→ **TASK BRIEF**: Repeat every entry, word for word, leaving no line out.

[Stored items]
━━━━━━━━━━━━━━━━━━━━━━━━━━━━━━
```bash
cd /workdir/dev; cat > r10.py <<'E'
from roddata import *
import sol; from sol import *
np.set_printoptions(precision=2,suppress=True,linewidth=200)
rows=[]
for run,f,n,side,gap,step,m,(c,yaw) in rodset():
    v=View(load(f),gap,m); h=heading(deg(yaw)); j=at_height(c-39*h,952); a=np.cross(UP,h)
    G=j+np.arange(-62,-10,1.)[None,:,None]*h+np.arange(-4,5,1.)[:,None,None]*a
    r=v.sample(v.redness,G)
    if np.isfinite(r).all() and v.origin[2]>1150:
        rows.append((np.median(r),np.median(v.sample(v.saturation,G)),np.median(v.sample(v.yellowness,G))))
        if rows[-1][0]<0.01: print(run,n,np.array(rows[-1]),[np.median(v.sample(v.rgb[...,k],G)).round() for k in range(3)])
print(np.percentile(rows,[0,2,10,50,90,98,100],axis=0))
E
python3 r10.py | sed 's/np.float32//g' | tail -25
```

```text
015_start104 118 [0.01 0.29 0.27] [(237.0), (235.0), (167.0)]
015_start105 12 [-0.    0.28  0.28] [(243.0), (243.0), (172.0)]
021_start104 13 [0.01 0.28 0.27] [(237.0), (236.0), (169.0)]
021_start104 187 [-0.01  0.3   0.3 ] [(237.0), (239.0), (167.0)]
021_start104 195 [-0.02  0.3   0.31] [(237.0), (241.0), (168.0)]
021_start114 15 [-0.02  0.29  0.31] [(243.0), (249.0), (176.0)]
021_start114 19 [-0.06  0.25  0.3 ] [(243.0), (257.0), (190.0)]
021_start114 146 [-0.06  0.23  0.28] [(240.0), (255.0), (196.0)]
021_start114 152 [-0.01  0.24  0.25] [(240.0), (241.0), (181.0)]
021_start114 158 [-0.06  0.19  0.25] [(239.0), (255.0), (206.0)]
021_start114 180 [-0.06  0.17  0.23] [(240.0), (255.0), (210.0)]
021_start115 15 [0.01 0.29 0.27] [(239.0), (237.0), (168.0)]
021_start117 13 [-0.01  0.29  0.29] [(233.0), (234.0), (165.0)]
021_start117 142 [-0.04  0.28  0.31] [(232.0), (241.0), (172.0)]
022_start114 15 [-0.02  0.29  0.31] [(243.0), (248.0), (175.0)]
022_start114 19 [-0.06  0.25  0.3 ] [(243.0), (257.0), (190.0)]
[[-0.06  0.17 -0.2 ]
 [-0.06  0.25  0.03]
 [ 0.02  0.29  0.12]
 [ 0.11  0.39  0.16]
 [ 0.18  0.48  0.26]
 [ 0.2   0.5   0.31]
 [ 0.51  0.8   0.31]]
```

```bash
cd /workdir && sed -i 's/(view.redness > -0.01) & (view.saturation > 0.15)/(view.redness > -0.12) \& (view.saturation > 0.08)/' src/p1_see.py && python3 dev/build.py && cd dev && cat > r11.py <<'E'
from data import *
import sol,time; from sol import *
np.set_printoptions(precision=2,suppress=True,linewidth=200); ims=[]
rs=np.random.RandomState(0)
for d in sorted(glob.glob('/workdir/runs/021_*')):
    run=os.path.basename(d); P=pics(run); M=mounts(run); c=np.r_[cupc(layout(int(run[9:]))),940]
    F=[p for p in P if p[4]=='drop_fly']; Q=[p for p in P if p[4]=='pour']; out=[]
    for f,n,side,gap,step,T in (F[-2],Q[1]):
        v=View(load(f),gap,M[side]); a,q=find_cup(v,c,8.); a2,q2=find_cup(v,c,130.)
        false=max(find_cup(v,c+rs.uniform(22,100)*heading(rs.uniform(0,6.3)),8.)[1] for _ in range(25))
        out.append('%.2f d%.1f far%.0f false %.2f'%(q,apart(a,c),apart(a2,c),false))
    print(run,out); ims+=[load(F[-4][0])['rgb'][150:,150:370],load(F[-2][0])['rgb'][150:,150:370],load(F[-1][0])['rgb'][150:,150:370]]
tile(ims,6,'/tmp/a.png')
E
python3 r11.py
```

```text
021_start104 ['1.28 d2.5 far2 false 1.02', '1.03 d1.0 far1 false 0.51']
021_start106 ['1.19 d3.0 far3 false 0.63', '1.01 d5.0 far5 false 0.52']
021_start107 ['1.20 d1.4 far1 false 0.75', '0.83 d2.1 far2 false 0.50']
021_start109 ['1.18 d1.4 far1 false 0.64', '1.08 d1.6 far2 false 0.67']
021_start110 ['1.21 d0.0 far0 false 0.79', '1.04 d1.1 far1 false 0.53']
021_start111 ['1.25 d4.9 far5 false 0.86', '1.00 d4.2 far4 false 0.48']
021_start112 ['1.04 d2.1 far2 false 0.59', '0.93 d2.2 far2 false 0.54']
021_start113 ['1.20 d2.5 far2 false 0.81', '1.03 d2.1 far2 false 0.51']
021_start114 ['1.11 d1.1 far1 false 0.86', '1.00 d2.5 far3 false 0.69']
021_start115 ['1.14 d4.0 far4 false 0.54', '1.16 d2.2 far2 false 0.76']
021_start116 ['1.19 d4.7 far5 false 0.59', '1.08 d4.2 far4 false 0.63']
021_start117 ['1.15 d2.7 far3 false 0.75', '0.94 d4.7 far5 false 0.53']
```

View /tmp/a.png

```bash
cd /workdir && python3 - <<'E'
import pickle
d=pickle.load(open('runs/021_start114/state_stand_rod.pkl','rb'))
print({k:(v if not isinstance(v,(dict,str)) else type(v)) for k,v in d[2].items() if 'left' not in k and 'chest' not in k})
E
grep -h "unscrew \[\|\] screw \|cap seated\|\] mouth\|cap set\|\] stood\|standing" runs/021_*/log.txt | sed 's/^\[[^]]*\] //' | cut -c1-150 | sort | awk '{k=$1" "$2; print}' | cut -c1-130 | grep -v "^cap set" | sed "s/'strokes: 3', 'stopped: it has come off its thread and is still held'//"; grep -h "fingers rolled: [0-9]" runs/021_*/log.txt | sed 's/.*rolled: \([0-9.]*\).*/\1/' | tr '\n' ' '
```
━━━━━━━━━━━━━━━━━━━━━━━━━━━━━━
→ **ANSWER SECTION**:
```bash
cd /workdir/dev; cat > r10.py <<'E'
from roddata import *
import sol; from sol import *
np.set_printoptions(precision=2,suppress=True,linewidth=200)
rows=[]
for run,f,n,side,gap,step,m,(c,yaw) in rodset():
    v=View(load(f),gap,m); h=heading(deg(yaw)); j=at_height(c-39*h,952); a=np.cross(UP,h)
    G=j+np.arange(-62,-10,1.)[None,:,None]*h+np.arange(-4,5,1.)[:,None,None]*a
    r=v.sample(v.redness,G)
    if np.isfinite(r).all() and v.origin[2]>1150:
        rows.append((np.median(r),np.median(v.sample(v.saturation,G)),np.median(v.sample(v.yellowness,G))))
        if rows[-1][0]<0.01: print(run,n,np.array(rows[-1]),[np.median(v.sample(v.rgb[...,k],G)).round() for k in range(3)])
print(np.percentile(rows,[0,2,10,50,90,98,100],axis=0))
E
python3 r10.py | sed 's/np.float32//g' | tail -25
```

```text
015_start104 118 [0.01 0.29 0.27] [(237.0), (235.0), (167.0)]
015_start105 12 [-0.    0.28  0.28] [(243.0), (243.0), (172.0)]
021_start104 13 [0.01 0.28 0.27] [(237.0), (236.0), (169.0)]
021_start104 187 [-0.01  0.3   0.3 ] [(237.0), (239.0), (167.0)]
021_start104 195 [-0.02  0.3   0.31] [(237.0), (241.0), (168.0)]
021_start114 15 [-0.02  0.29  0.31] [(243.0), (249.0), (176.0)]
021_start114 19 [-0.06  0.25  0.3 ] [(243.0), (257.0), (190.0)]
021_start114 146 [-0.06  0.23  0.28] [(240.0), (255.0), (196.0)]
021_start114 152 [-0.01  0.24  0.25] [(240.0), (241.0), (181.0)]
021_start114 158 [-0.06  0.19  0.25] [(239.0), (255.0), (206.0)]
021_start114 180 [-0.06  0.17  0.23] [(240.0), (255.0), (210.0)]
021_start115 15 [0.01 0.29 0.27] [(239.0), (237.0), (168.0)]
021_start117 13 [-0.01  0.29  0.29] [(233.0), (234.0), (165.0)]
021_start117 142 [-0.04  0.28  0.31] [(232.0), (241.0), (172.0)]
022_start114 15 [-0.02  0.29  0.31] [(243.0), (248.0), (175.0)]
022_start114 19 [-0.06  0.25  0.3 ] [(243.0), (257.0), (190.0)]
[[-0.06  0.17 -0.2 ]
 [-0.06  0.25  0.03]
 [ 0.02  0.29  0.12]
 [ 0.11  0.39  0.16]
 [ 0.18  0.48  0.26]
 [ 0.2   0.5   0.31]
 [ 0.51  0.8   0.31]]
```

```bash
cd /workdir && sed -i 's/(view.redness > -0.01) & (view.saturation > 0.15)/(view.redness > -0.12) \& (view.saturation > 0.08)/' src/p1_see.py && python3 dev/build.py && cd dev && cat > r11.py <<'E'
from data import *
import sol,time; from sol import *
np.set_printoptions(precision=2,suppress=True,linewidth=200); ims=[]
rs=np.random.RandomState(0)
for d in sorted(glob.glob('/workdir/runs/021_*')):
    run=os.path.basename(d); P=pics(run); M=mounts(run); c=np.r_[cupc(layout(int(run[9:]))),940]
    F=[p for p in P if p[4]=='drop_fly']; Q=[p for p in P if p[4]=='pour']; out=[]
    for f,n,side,gap,step,T in (F[-2],Q[1]):
        v=View(load(f),gap,M[side]); a,q=find_cup(v,c,8.); a2,q2=find_cup(v,c,130.)
        false=max(find_cup(v,c+rs.uniform(22,100)*heading(rs.uniform(0,6.3)),8.)[1] for _ in range(25))
        out.append('%.2f d%.1f far%.0f false %.2f'%(q,apart(a,c),apart(a2,c),false))
    print(run,out); ims+=[load(F[-4][0])['rgb'][150:,150:370],load(F[-2][0])['rgb'][150:,150:370],load(F[-1][0])['rgb'][150:,150:370]]
tile(ims,6,'/tmp/a.png')
E
python3 r11.py
```

```text
021_start104 ['1.28 d2.5 far2 false 1.02', '1.03 d1.0 far1 false 0.51']
021_start106 ['1.19 d3.0 far3 false 0.63', '1.01 d5.0 far5 false 0.52']
021_start107 ['1.20 d1.4 far1 false 0.75', '0.83 d2.1 far2 false 0.50']
021_start109 ['1.18 d1.4 far1 false 0.64', '1.08 d1.6 far2 false 0.67']
021_start110 ['1.21 d0.0 far0 false 0.79', '1.04 d1.1 far1 false 0.53']
021_start111 ['1.25 d4.9 far5 false 0.86', '1.00 d4.2 far4 false 0.48']
021_start112 ['1.04 d2.1 far2 false 0.59', '0.93 d2.2 far2 false 0.54']
021_start113 ['1.20 d2.5 far2 false 0.81', '1.03 d2.1 far2 false 0.51']
021_start114 ['1.11 d1.1 far1 false 0.86', '1.00 d2.5 far3 false 0.69']
021_start115 ['1.14 d4.0 far4 false 0.54', '1.16 d2.2 far2 false 0.76']
021_start116 ['1.19 d4.7 far5 false 0.59', '1.08 d4.2 far4 false 0.63']
021_start117 ['1.15 d2.7 far3 false 0.75', '0.94 d4.7 far5 false 0.53']
```

View /tmp/a.png

```bash
cd /workdir && python3 - <<'E'
import pickle
d=pickle.load(open('runs/021_start114/state_stand_rod.pkl','rb'))
print({k:(v if not isinstance(v,(dict,str)) else type(v)) for k,v in d[2].items() if 'left' not in k and 'chest' not in k})
E
grep -h "unscrew \[\|\] screw \|cap seated\|\] mouth\|cap set\|\] stood\|standing" runs/021_*/log.txt | sed 's/^\[[^]]*\] //' | cut -c1-150 | sort | awk '{k=$1" "$2; print}' | cut -c1-130 | grep -v "^cap set" | sed "s/'strokes: 3', 'stopped: it has come off its thread and is still held'//"; grep -h "fingers rolled: [0-9]" runs/021_*/log.txt | sed 's/.*rolled: \([0-9.]*\).*/\1/' | tr '\n' ' '
```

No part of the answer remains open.